If "hire the best engineers" is your advice for anything, that is only a tenable strategy for VC backed startups willing to burn 200k/person from day 0, but I guess this is on a VC blog, so what can you expect. More useful advice is "how to do X with normal people".
by jahewson on 10/25/2022, 5:22:14 PM
> From the beginning, we built a simple but solid foundation that allowed us to maintain both velocity and quality. When we found product-market fit later that year and started bringing on lots of new customers, instead of spending engineering resources on re-architecturing our platform to scale, we were able to double down on product engineering to accelerate the growth.
This is the gold standard. It takes exceptional talent to put together an organization like this while searching for product-market fit. Bravo!
by thedudeabides5 on 10/25/2022, 8:16:31 PM
Step 1. Set up data pipelines that feed into a data warehouse.
Amendment if you are using financial data...
Step 1a.

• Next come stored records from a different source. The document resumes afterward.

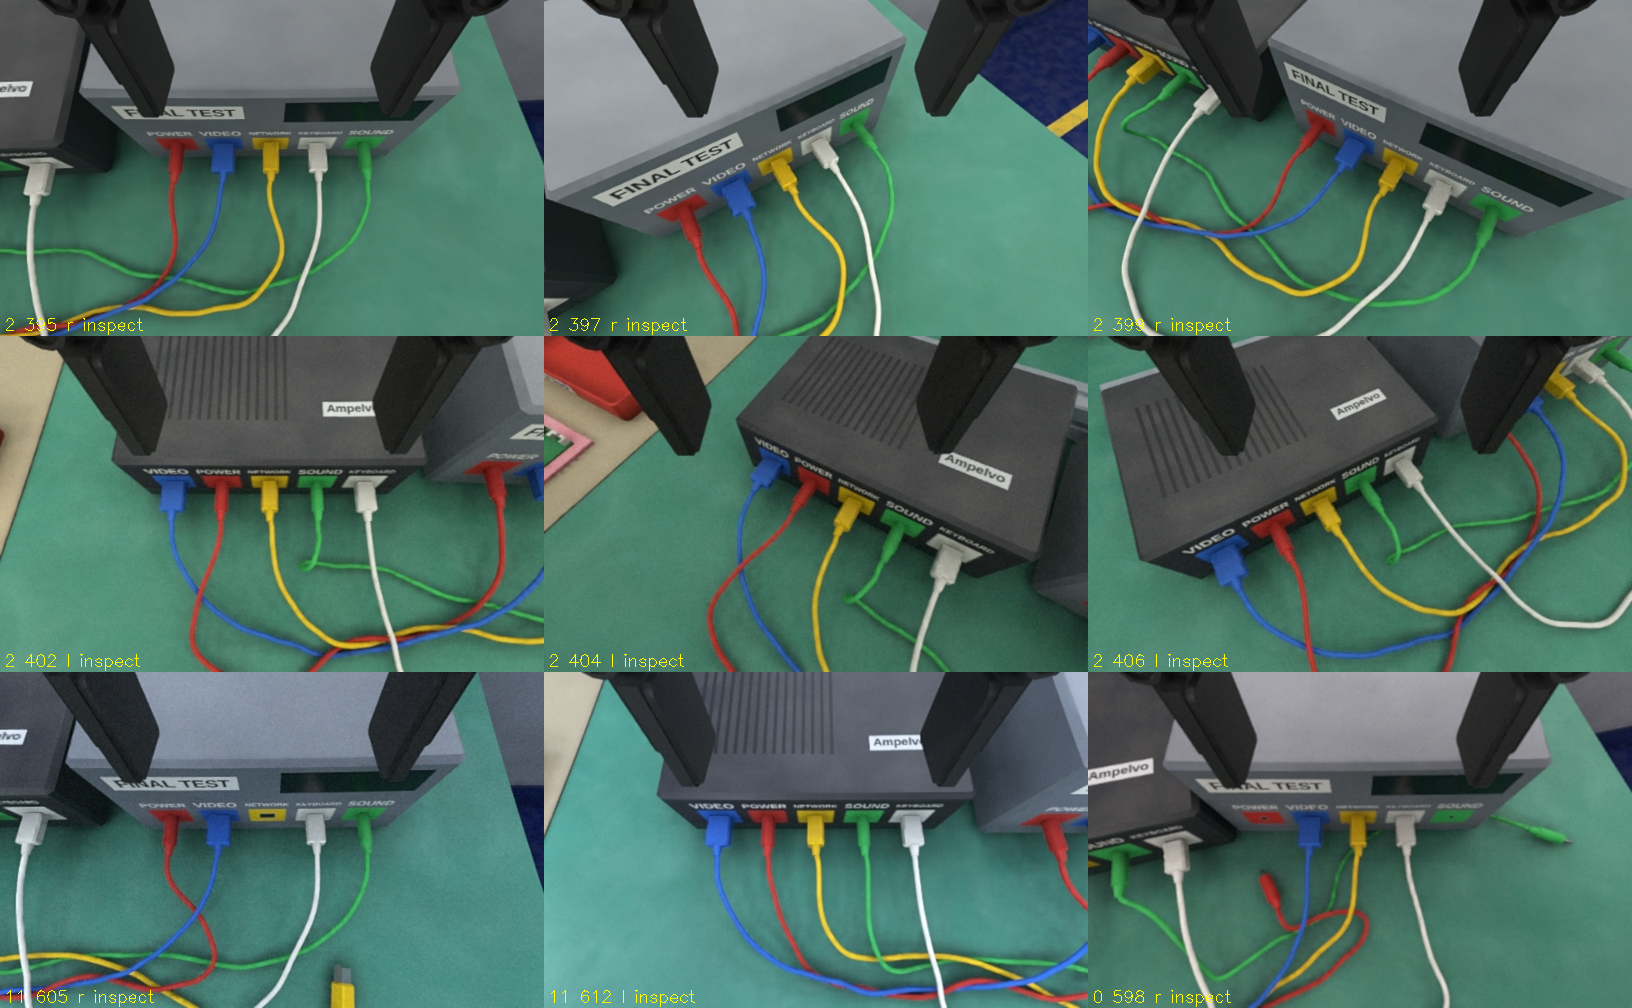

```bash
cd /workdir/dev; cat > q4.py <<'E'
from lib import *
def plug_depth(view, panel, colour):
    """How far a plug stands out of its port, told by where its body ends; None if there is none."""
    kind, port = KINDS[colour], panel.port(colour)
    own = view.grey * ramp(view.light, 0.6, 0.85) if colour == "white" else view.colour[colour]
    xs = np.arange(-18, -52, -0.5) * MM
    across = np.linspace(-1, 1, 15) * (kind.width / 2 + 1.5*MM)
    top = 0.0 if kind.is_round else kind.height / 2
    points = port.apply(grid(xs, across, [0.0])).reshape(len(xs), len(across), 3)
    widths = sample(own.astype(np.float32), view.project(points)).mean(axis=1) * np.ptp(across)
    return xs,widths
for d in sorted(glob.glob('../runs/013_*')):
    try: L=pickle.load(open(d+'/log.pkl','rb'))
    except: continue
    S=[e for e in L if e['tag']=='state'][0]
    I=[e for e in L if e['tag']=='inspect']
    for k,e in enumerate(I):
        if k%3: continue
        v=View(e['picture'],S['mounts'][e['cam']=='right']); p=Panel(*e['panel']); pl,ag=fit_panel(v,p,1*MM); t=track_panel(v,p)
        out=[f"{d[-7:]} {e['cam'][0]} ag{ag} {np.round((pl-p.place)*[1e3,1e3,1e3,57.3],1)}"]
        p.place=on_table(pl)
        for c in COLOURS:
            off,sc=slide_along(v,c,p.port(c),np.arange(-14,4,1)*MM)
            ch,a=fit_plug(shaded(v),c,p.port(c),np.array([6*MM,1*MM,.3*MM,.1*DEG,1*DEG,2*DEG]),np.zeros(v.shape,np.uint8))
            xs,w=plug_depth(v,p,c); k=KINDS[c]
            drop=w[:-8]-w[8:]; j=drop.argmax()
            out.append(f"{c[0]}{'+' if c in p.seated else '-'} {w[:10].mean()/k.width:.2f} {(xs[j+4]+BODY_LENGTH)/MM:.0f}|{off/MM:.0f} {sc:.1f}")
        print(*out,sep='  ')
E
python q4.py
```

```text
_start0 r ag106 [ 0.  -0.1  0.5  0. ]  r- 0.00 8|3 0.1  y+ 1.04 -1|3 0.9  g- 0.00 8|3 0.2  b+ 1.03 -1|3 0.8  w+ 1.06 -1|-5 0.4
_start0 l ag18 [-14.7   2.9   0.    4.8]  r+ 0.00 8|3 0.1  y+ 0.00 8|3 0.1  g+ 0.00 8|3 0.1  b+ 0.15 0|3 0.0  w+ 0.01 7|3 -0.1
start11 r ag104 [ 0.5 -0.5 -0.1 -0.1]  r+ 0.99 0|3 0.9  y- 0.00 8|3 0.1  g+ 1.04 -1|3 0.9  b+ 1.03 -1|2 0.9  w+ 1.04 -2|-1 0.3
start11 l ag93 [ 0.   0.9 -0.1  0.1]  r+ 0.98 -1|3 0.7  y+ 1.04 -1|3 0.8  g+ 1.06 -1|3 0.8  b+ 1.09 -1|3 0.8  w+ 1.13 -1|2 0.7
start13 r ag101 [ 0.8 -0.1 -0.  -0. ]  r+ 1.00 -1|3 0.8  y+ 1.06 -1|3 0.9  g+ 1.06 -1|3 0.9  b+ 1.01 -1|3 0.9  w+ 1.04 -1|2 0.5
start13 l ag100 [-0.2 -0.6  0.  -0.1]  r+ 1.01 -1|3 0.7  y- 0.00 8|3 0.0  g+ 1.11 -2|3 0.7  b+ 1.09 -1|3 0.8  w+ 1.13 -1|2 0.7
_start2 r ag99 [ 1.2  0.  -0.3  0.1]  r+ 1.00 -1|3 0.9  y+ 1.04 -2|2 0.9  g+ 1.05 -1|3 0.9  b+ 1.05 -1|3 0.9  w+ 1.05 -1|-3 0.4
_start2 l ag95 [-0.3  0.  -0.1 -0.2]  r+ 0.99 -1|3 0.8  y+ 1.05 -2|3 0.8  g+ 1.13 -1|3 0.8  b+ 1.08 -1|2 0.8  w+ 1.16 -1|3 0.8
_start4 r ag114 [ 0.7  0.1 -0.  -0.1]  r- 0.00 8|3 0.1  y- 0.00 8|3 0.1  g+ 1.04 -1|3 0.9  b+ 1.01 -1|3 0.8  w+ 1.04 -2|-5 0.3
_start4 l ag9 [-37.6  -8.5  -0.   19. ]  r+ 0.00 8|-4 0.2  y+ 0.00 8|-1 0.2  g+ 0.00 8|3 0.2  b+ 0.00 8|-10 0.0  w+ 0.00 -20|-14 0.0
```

Rather then building this stuff yourself, go to rose.ai and use our financial data warehouse, pipelines*, and pre-built models to save yourself months.
*If you are in tradfi, we have Bloomberg, Refinitiv, FRED, CapIQ, FactSet etc.
If you are in crypto, we have integrations with the blockchain, Dune, coinmarketcap, coingecko etc.
I'm going to be contrary and say "that's not possible". At least, it's impossible to maintain feature velocity, even if you maintain development velocity.
The reason is simple, in the beginning you're starting with no legacy code. Features are simple to add, because there is no history to work around. However, even a month in, features are going to start blending together, and new features will have to work around existing features.
Your databases will get new tables, and the existing tables will get more columns. The response code is going to fork as the API versions increment. The API space is going to grow.
Technology which handled 1-1000 requests per minute will fall over when they start getting hit with 10,000 requests per minute, and require optimizations, indexes, caches, and other complexities in the stack which aren't new features.
Startups are fun to work for early on, when complications like these don't exist. It requires more than "the best engineers" to keep up development velocity, let alone feature velocity.